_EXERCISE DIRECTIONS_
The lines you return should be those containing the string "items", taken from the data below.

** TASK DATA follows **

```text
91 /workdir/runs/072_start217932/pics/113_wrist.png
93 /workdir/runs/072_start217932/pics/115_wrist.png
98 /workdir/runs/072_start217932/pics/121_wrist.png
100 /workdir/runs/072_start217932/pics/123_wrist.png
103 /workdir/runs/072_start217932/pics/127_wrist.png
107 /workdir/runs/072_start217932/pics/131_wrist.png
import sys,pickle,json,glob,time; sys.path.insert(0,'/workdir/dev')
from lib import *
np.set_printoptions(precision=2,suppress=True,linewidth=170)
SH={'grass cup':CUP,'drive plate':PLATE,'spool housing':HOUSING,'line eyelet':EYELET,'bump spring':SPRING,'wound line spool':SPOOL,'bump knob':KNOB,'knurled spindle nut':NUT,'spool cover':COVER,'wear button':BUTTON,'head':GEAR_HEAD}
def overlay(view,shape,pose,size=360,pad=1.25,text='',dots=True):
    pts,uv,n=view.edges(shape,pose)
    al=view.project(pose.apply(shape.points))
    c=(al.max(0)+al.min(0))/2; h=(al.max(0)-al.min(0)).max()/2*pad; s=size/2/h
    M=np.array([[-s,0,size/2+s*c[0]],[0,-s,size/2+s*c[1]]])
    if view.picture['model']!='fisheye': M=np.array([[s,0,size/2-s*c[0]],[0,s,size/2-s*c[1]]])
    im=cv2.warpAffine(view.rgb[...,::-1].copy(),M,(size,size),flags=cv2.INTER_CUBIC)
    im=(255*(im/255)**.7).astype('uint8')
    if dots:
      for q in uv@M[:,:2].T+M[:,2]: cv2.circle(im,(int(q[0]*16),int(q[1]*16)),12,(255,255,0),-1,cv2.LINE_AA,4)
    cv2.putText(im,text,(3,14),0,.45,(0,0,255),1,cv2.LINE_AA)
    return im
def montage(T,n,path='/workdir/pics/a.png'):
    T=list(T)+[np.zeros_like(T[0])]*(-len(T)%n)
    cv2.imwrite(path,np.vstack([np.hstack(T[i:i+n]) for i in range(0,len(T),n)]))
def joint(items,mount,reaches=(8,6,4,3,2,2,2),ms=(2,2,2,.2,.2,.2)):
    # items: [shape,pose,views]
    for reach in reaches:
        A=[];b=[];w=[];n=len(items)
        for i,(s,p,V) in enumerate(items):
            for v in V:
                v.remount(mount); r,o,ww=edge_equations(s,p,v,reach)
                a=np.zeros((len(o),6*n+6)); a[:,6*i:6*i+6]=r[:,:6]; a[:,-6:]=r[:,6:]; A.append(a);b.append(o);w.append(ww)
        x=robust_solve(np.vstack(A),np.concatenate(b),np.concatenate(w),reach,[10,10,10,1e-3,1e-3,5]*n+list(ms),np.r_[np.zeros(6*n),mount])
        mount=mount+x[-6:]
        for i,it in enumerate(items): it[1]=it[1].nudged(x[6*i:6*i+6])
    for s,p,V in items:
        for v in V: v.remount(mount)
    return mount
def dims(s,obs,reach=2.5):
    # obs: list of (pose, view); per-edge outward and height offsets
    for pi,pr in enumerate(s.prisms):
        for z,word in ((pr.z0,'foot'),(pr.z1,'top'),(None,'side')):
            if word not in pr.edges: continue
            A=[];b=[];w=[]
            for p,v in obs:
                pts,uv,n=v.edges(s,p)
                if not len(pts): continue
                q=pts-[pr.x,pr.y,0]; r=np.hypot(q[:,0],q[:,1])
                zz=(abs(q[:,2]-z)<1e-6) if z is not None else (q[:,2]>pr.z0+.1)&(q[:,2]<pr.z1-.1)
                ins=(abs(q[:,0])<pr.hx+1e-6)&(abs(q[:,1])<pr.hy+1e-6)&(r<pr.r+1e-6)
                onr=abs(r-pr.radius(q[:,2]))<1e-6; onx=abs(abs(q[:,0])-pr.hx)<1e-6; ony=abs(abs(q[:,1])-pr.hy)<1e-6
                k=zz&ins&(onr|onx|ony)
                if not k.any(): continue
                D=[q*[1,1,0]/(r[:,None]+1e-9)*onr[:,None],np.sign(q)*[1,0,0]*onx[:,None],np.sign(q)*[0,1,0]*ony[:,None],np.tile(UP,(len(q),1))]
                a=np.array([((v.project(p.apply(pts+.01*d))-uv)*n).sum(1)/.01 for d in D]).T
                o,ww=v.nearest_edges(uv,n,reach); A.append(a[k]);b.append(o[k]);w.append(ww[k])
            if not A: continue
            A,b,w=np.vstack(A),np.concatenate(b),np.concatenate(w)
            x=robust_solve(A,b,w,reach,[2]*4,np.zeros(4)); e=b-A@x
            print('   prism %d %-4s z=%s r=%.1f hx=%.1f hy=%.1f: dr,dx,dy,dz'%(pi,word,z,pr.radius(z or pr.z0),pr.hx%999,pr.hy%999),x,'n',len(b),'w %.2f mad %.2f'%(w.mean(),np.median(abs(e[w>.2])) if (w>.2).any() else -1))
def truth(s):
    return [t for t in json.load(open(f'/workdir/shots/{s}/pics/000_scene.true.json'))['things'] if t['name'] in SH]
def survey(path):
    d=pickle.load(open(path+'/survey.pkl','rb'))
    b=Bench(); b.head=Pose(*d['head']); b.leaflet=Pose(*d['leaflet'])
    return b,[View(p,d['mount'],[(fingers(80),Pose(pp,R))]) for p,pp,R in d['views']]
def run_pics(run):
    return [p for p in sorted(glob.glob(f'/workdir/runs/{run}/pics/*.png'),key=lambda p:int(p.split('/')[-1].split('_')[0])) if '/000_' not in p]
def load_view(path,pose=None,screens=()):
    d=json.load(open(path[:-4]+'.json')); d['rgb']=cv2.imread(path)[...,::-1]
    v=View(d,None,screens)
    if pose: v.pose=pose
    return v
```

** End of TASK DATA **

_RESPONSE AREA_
def joint(items,mount,reaches=(8,6,4,3,2,2,2),ms=(2,2,2,.2,.2,.2)):
    # items: [shape,pose,views]
        A=[];b=[];w=[];n=len(items)
        for i,(s,p,V) in enumerate(items):
        for i,it in enumerate(items): it[1]=it[1].nudged(x[6*i:6*i+6])
    for s,p,V in items:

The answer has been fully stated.